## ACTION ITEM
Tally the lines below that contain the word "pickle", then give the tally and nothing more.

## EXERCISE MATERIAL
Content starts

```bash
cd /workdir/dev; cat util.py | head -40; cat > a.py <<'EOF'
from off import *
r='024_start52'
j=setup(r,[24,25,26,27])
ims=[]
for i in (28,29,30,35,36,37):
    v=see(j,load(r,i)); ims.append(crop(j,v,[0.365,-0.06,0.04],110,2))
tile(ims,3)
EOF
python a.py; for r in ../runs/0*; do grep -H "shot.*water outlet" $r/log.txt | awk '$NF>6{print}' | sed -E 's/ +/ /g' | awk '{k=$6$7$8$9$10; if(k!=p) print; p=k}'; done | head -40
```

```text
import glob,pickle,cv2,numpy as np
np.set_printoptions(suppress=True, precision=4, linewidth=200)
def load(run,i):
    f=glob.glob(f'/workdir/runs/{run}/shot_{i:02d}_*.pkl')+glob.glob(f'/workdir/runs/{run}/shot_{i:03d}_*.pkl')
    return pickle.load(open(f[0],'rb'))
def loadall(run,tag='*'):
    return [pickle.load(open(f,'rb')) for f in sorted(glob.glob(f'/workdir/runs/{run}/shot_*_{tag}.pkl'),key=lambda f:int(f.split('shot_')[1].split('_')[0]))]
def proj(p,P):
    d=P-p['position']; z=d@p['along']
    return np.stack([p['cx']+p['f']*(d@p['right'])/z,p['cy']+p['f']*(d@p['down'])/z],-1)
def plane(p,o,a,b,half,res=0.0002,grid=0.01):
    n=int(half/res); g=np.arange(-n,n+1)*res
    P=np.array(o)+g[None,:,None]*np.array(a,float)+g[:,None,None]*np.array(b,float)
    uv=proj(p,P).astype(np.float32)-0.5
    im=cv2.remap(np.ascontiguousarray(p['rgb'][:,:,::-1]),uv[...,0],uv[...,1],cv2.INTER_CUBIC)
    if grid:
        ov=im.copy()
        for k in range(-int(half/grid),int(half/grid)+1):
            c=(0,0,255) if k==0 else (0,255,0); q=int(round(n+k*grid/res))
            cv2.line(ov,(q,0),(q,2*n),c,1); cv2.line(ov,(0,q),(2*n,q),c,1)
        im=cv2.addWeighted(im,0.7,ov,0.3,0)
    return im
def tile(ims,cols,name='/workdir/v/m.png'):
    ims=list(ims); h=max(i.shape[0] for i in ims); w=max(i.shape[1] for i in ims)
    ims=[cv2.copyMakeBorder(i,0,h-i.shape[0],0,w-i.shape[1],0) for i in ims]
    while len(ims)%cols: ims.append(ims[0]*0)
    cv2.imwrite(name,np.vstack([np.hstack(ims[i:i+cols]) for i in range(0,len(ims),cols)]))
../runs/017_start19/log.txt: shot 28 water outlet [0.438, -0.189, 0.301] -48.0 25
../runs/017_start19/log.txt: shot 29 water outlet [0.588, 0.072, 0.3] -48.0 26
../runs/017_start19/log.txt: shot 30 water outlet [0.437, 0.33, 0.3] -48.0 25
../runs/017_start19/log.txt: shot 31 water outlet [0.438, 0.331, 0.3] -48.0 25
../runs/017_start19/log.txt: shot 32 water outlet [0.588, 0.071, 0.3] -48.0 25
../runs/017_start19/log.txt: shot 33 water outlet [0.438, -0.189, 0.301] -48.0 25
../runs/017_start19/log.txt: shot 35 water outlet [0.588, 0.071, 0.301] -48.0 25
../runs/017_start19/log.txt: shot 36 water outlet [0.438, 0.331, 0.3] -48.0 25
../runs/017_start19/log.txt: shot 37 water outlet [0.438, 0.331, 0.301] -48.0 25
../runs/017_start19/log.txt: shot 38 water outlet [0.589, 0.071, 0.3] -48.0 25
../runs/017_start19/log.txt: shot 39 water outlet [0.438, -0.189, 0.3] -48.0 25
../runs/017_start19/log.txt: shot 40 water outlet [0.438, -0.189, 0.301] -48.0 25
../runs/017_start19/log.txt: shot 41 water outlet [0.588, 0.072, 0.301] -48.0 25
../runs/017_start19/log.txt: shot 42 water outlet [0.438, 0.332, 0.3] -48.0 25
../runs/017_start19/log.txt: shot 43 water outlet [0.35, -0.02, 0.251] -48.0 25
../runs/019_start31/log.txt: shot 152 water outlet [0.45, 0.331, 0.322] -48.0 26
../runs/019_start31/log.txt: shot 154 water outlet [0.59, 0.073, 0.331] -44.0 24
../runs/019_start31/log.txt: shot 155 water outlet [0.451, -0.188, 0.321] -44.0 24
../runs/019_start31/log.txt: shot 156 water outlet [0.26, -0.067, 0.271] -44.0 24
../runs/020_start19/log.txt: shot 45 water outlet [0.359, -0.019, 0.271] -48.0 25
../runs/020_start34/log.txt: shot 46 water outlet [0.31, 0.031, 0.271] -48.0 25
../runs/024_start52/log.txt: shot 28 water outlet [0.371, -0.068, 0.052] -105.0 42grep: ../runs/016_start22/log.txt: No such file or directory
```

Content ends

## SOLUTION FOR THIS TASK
3